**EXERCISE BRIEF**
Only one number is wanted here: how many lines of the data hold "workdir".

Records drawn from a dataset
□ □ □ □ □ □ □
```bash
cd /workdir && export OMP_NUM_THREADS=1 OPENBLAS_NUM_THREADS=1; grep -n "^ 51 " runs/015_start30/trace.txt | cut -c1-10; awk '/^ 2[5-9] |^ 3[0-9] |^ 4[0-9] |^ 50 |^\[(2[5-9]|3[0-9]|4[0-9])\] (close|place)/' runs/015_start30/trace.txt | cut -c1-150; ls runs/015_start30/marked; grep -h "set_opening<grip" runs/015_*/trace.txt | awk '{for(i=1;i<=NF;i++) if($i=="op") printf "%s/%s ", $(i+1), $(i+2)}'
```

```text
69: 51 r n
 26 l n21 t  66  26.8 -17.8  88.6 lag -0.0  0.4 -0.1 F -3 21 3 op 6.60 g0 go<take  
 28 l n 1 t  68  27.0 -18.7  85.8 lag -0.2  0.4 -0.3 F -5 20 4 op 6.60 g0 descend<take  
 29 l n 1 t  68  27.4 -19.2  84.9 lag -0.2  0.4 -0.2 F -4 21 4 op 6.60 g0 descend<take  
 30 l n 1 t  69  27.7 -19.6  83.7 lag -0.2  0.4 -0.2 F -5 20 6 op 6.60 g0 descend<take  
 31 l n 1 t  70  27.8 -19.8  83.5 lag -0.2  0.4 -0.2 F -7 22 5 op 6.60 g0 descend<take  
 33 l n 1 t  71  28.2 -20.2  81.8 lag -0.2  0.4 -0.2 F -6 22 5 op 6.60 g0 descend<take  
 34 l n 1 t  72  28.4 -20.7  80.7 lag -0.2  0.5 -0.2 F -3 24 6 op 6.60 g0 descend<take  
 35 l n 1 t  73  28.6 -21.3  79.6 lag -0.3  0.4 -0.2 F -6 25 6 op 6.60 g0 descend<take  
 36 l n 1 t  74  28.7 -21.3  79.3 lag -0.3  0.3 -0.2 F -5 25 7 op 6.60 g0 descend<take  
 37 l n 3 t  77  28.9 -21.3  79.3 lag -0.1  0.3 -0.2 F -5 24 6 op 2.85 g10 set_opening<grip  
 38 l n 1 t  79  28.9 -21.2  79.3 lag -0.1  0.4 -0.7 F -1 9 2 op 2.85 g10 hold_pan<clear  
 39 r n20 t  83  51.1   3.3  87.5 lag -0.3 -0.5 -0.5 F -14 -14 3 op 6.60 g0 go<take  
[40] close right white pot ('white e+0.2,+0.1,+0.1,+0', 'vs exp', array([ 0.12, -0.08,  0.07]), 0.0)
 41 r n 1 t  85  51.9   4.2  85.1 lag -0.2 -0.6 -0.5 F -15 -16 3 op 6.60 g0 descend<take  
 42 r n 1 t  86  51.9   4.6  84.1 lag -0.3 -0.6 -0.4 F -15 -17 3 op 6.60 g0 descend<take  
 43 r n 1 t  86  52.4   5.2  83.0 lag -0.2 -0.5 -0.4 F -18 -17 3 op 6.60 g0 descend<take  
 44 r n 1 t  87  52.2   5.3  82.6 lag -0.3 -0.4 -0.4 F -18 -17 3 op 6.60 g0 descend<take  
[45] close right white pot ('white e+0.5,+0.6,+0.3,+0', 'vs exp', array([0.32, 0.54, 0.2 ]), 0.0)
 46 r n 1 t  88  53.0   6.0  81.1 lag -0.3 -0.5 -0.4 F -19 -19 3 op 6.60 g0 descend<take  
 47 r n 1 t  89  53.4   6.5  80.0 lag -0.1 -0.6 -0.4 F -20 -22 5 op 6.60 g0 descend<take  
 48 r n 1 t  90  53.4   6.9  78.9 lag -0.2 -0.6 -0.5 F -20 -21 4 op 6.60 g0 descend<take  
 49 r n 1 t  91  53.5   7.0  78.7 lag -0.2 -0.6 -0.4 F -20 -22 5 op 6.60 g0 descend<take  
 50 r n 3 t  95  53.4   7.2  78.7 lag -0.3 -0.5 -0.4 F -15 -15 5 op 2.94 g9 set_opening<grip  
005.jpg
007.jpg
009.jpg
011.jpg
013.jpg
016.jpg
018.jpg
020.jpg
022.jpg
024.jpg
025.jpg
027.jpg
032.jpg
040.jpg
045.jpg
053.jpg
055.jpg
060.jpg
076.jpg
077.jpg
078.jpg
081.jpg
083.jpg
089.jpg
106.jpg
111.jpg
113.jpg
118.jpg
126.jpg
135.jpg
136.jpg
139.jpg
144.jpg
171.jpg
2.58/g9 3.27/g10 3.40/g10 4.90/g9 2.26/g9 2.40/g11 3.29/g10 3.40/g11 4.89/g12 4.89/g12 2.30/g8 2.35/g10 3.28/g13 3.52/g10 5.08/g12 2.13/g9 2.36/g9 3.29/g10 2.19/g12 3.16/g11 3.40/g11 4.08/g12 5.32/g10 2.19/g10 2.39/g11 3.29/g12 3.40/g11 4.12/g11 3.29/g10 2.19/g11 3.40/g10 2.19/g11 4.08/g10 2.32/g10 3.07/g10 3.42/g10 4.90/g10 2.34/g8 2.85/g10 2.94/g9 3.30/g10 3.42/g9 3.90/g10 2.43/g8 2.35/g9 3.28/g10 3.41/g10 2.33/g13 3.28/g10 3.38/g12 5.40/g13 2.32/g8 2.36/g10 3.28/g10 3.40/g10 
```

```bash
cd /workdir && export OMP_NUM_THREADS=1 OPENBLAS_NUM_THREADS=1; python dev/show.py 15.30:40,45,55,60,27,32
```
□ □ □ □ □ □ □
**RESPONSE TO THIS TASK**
2